Summary
This case study relates to our experience of releasing open-source data to the public domain.
Context
Motion analysis traditionally requires small reflective markers to be placed all over the body to enable the tracking of skeletal movement. Within the Centre for the Analysis of Motion, Entertainment Research and Applications (CAMERA) we have been developing and validating markerless approaches that aim to extract similar motion data from images alone. As part of this validation work, we synchronously collected marker-based and image data of 15 people performing a variety of movements (running, walking, jumping and hopping), through which we showed great promise in the markerless techniques to enable movement analyses (‘pose estimation’) outside of the laboratory, without any need to place anything on the participant.
As the field of pose estimation is incredibly fast moving, we set out to make this (‘bioCV’) dataset publicly available to enable other researchers to develop, train and validate new algorithms against our benchmark data.
Reflections
Were there any challenges or barriers to engaging in open research?
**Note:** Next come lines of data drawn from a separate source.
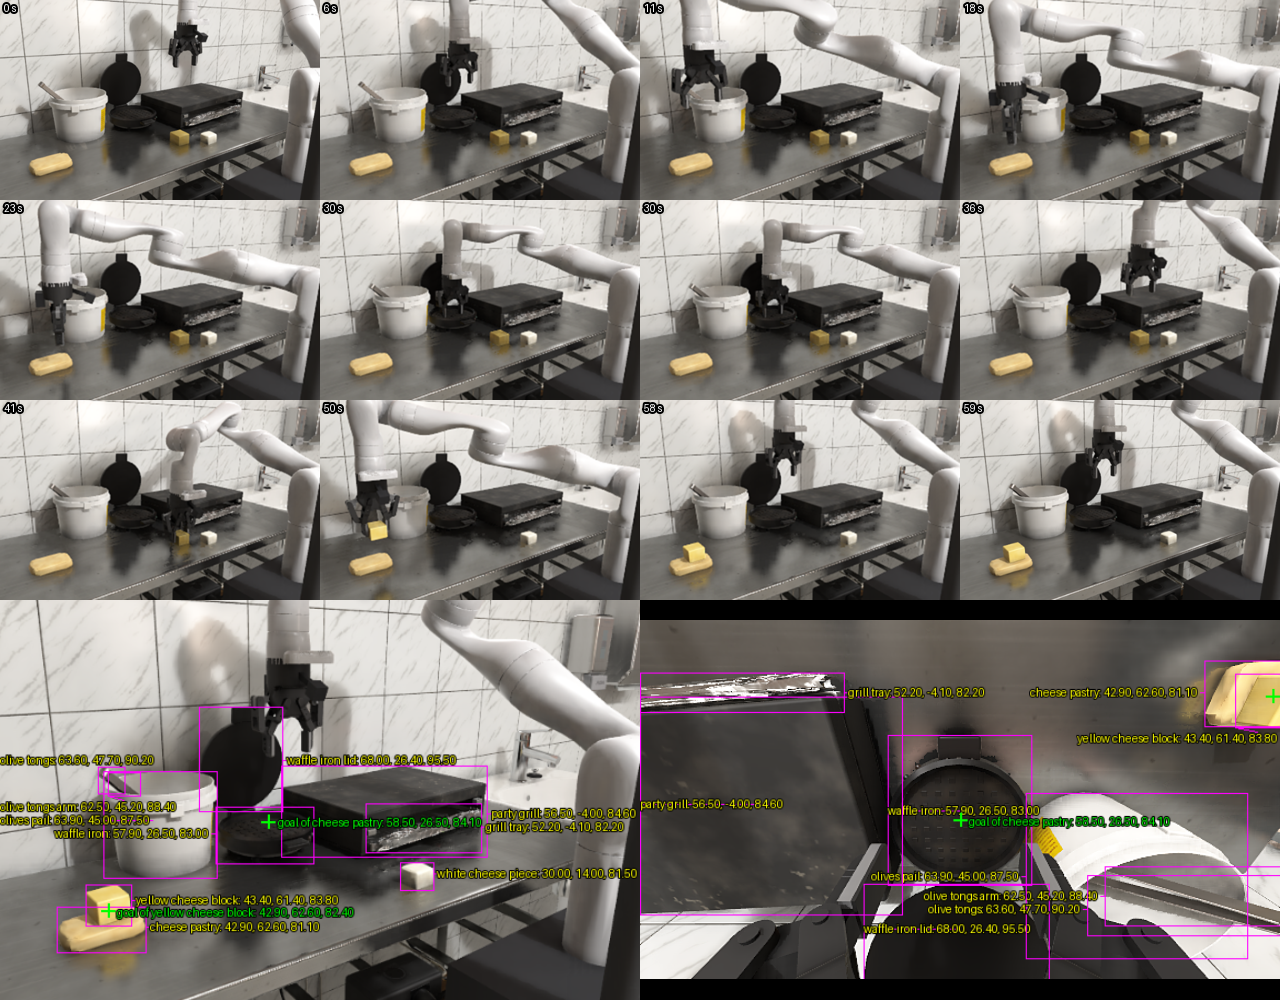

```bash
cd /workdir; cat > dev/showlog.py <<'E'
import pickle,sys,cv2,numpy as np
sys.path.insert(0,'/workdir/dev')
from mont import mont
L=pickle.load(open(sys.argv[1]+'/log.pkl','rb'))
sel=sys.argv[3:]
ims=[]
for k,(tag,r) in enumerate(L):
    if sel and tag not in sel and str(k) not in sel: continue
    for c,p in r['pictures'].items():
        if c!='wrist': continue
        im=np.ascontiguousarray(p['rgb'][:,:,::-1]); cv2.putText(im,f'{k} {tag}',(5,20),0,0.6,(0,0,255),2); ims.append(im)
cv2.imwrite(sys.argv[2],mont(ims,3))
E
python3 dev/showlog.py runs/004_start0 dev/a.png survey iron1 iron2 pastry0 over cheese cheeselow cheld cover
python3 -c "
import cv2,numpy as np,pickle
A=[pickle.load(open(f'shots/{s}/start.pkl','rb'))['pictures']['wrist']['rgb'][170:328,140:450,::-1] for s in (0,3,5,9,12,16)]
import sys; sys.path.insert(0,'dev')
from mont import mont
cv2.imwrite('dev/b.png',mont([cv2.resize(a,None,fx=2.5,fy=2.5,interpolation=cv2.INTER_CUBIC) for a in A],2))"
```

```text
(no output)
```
The main challenges we faced included:
Consent of individuals – ensuring participants were aware and consented to the release of identifiable information (video cannot be anonymised).
Data security/storage – high-definition video takes up a huge amount of storage, which must be organised very well.
Data security and storage was key – a thorough data management plan essential.
Ensuring data would be used appropriately in the future – for research purposes only.
Which resources or contacts did you find helpful?
The Research Data Service Team were incredibly useful with the organisation of the data set, curating the data set including hosting the download webpage and ensuring that external researchers agreed to the correct terms and conditions of the data use.
How has open research impacted your project?
Making the open source data set has opened up opportunities for broader collaboration with external researchers and promoted reproducibility in science.
What are the lessons learned?
Planning for data release early is essential - at the very inception of the study (ethics, data management plan and how/where the data will be hosted).
Take home message?
Open Science is the future!
About the author
Steffi Colyer is a Senior Lecturer in Biomechanics and co-leads the Bath Beacon: Sport & Technology in a Digital Society. Steffi is particularly interested in how we can use unobtrusive technology to monitor athletes.